= Patuxent Iron Works =

Ironworks in Maryland, U.S.

The Patuxent Iron Works was an ironworks along the Patuxent River in Maryland, United States.

==History==
Some sources that say the company was founded before 1734 by Richard Snowden and family on the site of their family's earlier iron works. Yet another source says that Snowden, Joseph Cowman, and three other partners founded the Patuxent Iron Work Company in 1736. In truth, the Patuxent Iron Works was originally started much earlier, in 1705, by Snowden and Cowman and three other partners: Edmund Jenings, John Galloway and John Prichard.

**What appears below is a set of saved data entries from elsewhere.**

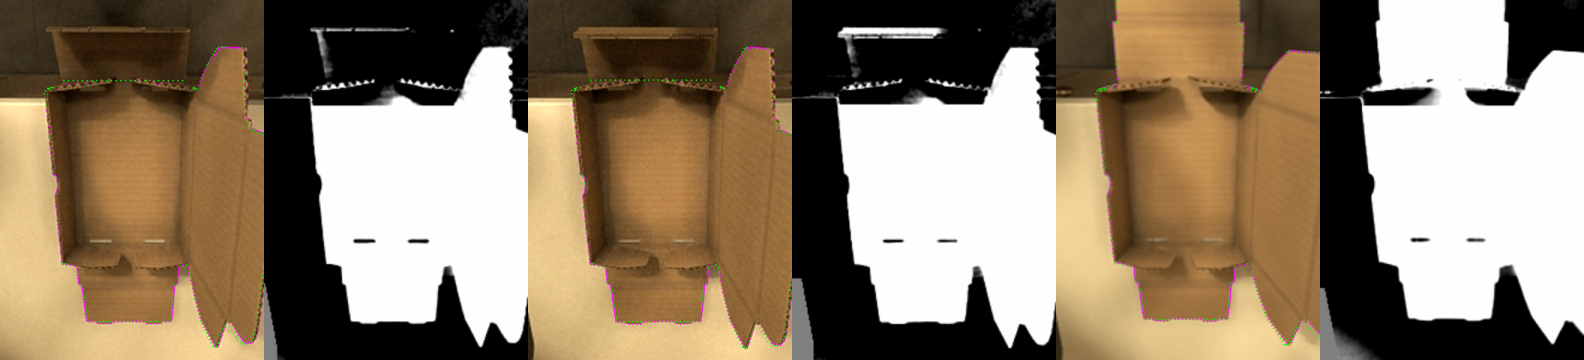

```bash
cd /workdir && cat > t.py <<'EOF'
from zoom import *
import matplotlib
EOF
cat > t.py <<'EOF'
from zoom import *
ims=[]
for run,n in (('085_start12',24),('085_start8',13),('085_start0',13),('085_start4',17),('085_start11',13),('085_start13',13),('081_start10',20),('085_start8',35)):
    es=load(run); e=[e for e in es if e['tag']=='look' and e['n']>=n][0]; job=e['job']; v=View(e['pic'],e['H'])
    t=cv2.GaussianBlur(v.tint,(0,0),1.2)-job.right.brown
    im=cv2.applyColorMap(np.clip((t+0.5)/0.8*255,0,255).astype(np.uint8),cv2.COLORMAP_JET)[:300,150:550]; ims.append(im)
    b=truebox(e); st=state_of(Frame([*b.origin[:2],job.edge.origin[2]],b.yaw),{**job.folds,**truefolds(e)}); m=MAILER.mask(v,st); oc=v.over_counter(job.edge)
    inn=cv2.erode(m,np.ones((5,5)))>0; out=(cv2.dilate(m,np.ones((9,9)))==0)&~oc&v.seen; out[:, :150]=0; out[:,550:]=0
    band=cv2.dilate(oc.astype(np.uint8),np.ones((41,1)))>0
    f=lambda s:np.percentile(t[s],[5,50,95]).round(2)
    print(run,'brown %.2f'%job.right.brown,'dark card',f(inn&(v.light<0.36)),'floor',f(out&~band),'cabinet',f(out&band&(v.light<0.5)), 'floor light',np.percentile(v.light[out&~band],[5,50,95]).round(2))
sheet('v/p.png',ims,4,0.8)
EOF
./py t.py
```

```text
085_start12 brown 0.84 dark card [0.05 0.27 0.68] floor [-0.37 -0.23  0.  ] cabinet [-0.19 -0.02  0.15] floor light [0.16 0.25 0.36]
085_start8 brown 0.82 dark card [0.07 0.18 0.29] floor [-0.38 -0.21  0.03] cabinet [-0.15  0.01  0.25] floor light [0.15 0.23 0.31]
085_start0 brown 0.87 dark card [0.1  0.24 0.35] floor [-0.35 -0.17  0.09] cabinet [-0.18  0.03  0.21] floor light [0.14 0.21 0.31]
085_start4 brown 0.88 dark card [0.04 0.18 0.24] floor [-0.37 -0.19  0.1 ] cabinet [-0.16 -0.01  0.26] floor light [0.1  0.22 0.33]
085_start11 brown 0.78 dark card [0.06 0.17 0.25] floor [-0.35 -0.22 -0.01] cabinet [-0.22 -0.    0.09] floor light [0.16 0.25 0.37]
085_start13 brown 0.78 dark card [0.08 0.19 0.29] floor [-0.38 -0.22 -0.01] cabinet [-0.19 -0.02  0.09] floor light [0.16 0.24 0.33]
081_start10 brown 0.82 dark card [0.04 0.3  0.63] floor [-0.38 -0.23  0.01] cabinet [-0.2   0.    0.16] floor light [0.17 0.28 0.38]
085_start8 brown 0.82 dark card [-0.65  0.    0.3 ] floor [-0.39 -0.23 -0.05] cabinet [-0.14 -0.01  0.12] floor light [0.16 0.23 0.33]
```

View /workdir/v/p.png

When Joseph Cowman and Edmund Jennings later sold their shares of the enterprise to Snowden in 1748 and 1749 respectively, each for the sum of "Four Hundred and five Pounds Sterling," both indentures, dated March 18, 1748, and March 27, 1749, referred to the original Articles of Agreement, dated July 5, 1705, that created the company:

"Whereas by certain Articles of Agreement bearing Date the fifth Day of July seventeen Hundred and five made between the said Richard Snowden the said Joseph Cowman a certain Edmund Jenings John Galloway and John Prichard They the said Richard Snowden Joseph Cowman Edmund Jenings John Galloway and John Prichard did enter into several Covenants and Clauses of Agreement with each other for the Carrying on an Iron Work or Works the Business of a Furnace and Forge then and now Erected on the Head and Branches of Patuxent River."

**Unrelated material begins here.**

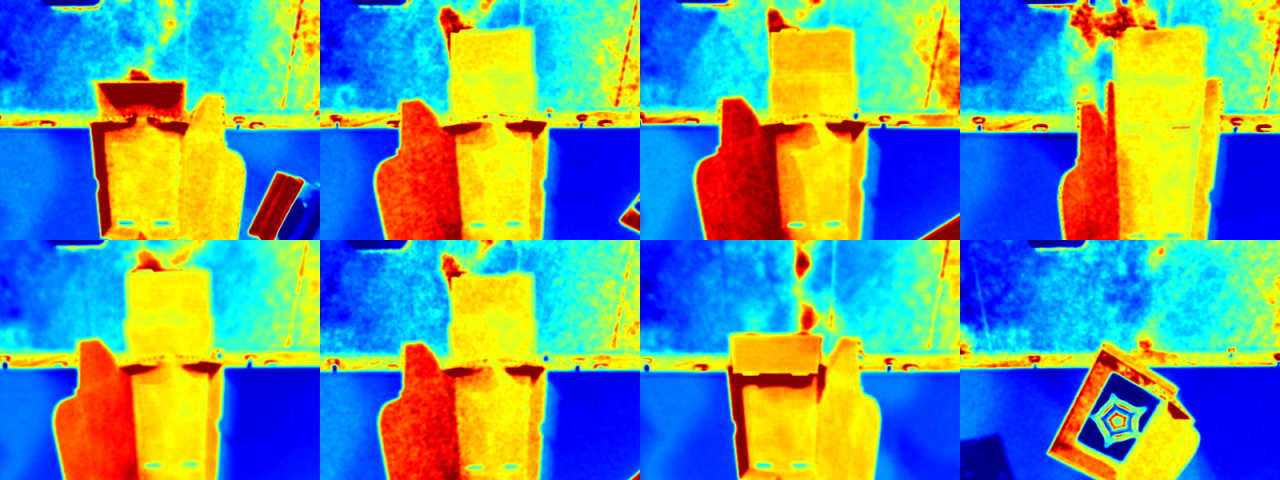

A 1753 letter by Charles Carroll of Annapolis noted that Snowden's forge was the only one in Maryland to have ore near navigable waters (i.e. the Patuxent River).

According to tax records, the company had on average 45 enslaved workers from 1760 to 1780, who worked as foreman, founders, laborers and blacksmiths. Though both the Snowdens and Cowmans were wealthy Quakers whose children intermarried, they owned slaves for a century.

After Richard Snowden Jr.'s death in 1763, the iron works went to John, Thomas, and Samuel Snowden.

"In 1831 the furnace and forge were sold by Thomas, Richard and Edward Snowden to Evan T. Ellicott and Company, who erected another furnace, 28 feet high and 8 feet wide at the boshes, and a puddling furnace and roughing mills or converting pig iron into bars for the Avalon works above Relay." (The site of the Avalon Works is located in today's Patapsco Valley State Park).

The works were "dismantled and demolished" in 1856, "under the ownership of William Wilkins Glen, John Glenn, Jr., and Robert Lemmon." The ruins were visible a long time afterward.